Frequently Asked Questions
Child labour is work performed by children that is harmful to their health or development and that interferes with their education. The Bangladesh Labour Act of 2006 sets fourteen as the minimum age for light work and prohibits hazardous work for those under eighteen.
The primary cause is poverty: families unable to survive on adult incomes send children to work. Other causes include inadequate access to quality schooling, weak enforcement of labour laws, and social norms that normalise early work.

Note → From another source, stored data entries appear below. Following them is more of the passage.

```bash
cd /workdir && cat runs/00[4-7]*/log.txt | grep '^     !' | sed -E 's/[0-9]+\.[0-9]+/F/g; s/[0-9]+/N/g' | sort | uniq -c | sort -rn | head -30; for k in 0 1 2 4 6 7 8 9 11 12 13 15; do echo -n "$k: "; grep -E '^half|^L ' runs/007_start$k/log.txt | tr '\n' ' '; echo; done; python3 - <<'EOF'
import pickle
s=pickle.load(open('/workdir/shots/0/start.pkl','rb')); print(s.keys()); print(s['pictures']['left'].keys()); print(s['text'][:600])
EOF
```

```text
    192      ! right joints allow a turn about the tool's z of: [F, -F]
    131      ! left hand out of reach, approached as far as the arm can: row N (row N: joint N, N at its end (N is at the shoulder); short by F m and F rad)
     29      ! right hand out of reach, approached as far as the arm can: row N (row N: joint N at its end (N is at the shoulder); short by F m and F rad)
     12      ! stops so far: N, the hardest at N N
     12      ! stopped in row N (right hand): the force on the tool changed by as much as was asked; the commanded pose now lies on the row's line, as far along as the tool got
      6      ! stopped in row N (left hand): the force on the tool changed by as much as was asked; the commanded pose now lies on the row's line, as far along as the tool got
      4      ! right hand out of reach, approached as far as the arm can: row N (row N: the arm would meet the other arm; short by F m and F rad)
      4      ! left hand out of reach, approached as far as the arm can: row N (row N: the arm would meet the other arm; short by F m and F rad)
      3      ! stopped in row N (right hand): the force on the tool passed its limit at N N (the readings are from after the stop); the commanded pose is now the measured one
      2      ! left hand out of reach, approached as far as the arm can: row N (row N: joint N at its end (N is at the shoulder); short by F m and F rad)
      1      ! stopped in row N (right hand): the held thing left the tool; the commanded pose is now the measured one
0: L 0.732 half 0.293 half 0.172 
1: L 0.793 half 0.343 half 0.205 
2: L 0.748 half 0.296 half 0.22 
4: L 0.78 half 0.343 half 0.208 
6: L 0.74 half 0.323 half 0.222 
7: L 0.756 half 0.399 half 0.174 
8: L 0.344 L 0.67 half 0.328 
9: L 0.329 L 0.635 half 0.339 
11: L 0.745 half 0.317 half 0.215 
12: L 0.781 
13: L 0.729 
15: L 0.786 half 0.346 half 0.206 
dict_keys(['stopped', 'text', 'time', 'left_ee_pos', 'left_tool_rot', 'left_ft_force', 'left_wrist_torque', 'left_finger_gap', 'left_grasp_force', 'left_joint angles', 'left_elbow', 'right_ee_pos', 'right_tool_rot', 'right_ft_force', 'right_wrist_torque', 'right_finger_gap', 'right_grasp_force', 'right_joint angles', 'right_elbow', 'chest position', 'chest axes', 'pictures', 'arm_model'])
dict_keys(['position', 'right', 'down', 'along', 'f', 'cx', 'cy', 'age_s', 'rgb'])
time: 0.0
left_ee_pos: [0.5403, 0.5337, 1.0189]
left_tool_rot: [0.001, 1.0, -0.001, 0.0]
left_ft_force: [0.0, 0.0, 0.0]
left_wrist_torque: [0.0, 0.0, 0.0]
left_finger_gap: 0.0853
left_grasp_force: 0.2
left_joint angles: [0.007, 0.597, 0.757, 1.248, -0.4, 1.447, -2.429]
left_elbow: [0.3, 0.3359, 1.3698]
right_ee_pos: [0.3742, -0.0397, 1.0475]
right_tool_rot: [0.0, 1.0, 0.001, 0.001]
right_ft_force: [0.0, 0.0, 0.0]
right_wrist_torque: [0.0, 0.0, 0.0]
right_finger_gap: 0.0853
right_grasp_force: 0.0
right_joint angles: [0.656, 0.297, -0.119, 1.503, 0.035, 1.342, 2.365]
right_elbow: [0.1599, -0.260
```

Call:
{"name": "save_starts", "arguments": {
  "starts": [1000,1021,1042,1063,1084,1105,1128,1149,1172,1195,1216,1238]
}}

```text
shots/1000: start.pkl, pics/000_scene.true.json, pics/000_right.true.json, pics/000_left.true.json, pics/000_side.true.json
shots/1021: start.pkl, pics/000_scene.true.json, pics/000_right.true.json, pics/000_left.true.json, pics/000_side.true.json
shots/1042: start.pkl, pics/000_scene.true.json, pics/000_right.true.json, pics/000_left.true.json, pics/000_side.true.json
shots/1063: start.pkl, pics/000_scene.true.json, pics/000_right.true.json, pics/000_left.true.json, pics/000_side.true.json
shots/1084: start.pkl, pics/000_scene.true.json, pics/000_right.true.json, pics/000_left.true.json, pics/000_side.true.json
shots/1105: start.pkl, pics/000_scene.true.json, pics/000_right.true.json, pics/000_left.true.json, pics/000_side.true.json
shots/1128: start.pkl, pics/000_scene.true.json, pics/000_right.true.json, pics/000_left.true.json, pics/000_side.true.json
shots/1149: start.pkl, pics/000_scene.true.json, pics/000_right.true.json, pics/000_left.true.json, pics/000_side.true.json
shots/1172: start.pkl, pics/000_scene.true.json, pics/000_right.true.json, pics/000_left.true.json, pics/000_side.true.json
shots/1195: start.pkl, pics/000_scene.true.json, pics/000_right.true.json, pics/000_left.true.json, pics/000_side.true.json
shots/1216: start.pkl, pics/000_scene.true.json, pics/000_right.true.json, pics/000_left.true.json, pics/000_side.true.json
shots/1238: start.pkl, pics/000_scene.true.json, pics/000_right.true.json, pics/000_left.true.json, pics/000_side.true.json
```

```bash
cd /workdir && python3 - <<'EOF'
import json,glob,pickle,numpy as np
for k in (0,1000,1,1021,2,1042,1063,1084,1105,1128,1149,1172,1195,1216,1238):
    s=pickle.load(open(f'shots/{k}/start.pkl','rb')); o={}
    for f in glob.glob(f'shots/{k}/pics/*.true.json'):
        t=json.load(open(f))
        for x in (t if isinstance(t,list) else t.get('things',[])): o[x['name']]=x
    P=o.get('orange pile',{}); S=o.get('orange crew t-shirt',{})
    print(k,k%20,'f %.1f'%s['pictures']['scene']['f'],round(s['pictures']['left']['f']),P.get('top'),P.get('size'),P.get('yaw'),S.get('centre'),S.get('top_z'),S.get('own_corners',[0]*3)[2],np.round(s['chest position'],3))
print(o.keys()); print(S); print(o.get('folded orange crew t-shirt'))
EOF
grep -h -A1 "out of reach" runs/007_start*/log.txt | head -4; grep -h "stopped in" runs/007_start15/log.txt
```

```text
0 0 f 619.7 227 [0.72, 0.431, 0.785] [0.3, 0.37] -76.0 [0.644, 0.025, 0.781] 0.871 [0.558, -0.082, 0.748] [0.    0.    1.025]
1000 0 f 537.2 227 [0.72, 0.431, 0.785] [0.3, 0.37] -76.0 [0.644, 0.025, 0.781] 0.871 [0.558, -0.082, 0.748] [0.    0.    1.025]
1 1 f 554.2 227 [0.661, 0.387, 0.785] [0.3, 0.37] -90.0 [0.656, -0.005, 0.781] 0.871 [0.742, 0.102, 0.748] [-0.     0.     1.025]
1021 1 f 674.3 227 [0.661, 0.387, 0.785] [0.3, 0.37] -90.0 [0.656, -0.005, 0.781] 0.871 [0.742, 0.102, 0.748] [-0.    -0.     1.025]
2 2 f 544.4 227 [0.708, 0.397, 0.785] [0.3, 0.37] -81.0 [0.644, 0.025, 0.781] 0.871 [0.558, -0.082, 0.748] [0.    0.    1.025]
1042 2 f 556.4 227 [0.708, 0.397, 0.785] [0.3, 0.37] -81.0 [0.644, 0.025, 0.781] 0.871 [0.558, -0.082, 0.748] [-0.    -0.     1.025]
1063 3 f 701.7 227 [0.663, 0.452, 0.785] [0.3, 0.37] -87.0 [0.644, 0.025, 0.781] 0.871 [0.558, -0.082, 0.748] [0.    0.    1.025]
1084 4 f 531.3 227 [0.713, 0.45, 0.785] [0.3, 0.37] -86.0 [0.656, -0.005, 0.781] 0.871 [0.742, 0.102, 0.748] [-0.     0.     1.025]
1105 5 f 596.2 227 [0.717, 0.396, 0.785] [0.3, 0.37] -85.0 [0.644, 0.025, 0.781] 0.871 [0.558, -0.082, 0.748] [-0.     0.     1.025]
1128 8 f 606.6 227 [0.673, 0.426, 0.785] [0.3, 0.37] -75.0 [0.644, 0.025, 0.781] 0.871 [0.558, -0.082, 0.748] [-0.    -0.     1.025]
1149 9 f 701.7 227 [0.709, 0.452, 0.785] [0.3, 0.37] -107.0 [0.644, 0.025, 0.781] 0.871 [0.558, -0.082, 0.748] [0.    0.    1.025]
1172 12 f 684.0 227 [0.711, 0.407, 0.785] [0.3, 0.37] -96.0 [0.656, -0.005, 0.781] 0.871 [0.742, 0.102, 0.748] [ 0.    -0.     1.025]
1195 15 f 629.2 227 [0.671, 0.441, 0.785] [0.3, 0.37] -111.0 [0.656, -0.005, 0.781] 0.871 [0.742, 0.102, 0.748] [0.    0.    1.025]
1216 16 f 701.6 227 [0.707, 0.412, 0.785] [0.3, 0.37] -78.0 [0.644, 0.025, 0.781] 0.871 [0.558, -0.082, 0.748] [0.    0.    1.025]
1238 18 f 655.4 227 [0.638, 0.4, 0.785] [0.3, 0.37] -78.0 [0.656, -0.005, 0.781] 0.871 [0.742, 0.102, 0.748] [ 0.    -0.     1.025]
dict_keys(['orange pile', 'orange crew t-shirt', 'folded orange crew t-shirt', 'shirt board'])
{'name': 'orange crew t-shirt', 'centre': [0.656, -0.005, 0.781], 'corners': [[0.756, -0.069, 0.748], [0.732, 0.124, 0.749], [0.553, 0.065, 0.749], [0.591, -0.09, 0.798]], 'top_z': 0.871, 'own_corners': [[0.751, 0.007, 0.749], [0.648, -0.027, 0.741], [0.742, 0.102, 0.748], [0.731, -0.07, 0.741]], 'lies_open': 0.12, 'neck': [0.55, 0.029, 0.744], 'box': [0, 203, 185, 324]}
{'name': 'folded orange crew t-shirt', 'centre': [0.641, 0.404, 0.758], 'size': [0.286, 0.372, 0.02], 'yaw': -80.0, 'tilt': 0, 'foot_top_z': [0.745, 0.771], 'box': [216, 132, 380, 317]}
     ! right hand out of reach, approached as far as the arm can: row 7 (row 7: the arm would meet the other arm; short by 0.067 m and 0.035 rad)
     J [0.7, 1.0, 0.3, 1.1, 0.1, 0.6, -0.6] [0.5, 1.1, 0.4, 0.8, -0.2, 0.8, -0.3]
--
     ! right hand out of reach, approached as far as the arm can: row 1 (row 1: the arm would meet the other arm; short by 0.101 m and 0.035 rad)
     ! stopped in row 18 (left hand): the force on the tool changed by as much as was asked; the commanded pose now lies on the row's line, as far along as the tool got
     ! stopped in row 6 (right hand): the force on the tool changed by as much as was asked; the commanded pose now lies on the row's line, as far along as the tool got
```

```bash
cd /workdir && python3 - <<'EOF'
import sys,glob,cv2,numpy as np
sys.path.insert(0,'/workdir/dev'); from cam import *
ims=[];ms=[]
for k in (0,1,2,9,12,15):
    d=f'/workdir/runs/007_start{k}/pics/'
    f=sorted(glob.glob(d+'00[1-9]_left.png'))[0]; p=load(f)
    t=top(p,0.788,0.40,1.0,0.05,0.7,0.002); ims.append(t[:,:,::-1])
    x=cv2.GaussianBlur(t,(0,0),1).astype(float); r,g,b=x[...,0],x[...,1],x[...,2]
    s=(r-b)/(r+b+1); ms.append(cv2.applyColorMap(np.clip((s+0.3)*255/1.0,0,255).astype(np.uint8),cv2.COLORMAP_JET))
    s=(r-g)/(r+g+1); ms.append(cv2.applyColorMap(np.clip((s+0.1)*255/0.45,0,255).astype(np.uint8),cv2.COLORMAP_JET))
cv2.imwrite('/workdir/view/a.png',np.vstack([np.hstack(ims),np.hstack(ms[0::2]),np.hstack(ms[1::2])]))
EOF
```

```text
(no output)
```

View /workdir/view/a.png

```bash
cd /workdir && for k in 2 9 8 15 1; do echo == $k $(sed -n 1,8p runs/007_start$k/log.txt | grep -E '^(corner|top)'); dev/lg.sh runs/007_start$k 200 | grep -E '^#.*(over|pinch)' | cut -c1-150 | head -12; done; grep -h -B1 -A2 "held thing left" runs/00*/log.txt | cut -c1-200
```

Child labour causes physical injury and disease, psychological harm, loss of education, and restricted future earning potential. Working children typically become low-wage adults who may repeat the cycle with their own children.
Effective measures include conditional cash transfers that incentivise school attendance, improved quality of public schooling, expansion of labour inspections into the informal sector, and community awareness campaigns that present education as the right path for every child.